She and Abraham laugh themselves silly, but a year later a child is born and given the name Isaac, “laughter,” or “he who laughs.” Although it is up to him to carry on to the fulfillment of the promises made, “He Who Laughs” becomes the one who sees the knife gripped in his father’s hand about to sacrifice him to the same Lord of the Promises, until, lo and behold, an angel say, “OK, that’s far enough! There is a ram nearby. Sacrifice that instead and let the boy live.”

Yet, for this all to go forward the boy needs a wife and child. Abraham arranges for Rebekah to be that wife. All looks well until she too remains barren for twenty years. [Genesis 25:19-34] One would think Yahweh, he who utters promises, might make it all easier. Nevertheless, Isaac appeals for help, and Rebekah conceives – not one, but two children ‘struggle’ within her we are told. The Hebrew is more like they are crushing one another, a sign of future struggles. Now Rebekah cries to the Lord in despair, “If it is to be this way, why do I live?”

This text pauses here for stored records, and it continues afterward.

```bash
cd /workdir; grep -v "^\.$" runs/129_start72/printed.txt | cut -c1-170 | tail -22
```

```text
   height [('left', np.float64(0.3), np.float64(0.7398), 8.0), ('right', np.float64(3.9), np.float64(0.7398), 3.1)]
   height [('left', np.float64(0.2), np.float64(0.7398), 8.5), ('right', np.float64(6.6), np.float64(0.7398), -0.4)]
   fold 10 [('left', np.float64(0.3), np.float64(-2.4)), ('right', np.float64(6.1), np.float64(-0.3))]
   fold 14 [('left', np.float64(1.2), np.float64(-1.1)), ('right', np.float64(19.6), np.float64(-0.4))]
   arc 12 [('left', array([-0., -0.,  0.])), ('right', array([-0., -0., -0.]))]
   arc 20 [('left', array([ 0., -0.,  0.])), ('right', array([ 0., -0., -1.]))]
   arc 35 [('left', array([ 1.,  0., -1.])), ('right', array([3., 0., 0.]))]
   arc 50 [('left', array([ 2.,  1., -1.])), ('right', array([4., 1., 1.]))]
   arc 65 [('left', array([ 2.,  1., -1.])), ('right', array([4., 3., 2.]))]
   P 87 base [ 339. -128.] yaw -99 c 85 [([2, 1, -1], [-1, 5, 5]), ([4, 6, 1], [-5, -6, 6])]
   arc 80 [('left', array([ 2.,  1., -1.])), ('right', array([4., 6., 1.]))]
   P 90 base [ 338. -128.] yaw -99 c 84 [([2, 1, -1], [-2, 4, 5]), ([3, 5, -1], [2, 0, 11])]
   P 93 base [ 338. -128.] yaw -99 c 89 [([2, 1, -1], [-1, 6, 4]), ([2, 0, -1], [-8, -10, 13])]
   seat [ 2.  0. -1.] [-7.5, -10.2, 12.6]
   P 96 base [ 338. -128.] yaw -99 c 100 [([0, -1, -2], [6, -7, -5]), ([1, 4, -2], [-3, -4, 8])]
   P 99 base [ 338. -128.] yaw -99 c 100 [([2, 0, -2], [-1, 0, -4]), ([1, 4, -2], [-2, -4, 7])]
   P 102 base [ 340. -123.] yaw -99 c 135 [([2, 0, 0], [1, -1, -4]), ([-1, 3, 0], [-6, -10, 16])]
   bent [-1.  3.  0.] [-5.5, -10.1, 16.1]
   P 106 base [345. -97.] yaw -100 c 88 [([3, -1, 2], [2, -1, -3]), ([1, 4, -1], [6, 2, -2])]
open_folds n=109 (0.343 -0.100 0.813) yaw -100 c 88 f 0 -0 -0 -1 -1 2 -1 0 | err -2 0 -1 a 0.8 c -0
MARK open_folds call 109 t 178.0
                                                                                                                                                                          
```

The Lord replies with what can only be described as an oracle: Two nations are in your womb, and two peoples born shall be divided; the one shall be stronger than the other, the elder shall serve the younger. Sure enough, first comes the strong and hairy one, Esau who becomes a great hunter, followed by Jacob, literally “the heel-grabber,” apparently trying to pull Esau back so as to emerge ahead of him. “Heel-grabber” really means more like “trickster,” “scoundrel,” or “rascal.” This is not a compliment. He, we are told, attends the flocks and lives in tents. Yet, as the younger, how odd it seems that he will be the one to further the promises made. There is trouble in the tenthold. Isaac “loves” Esau, while Rebekah “loves” the Trickster.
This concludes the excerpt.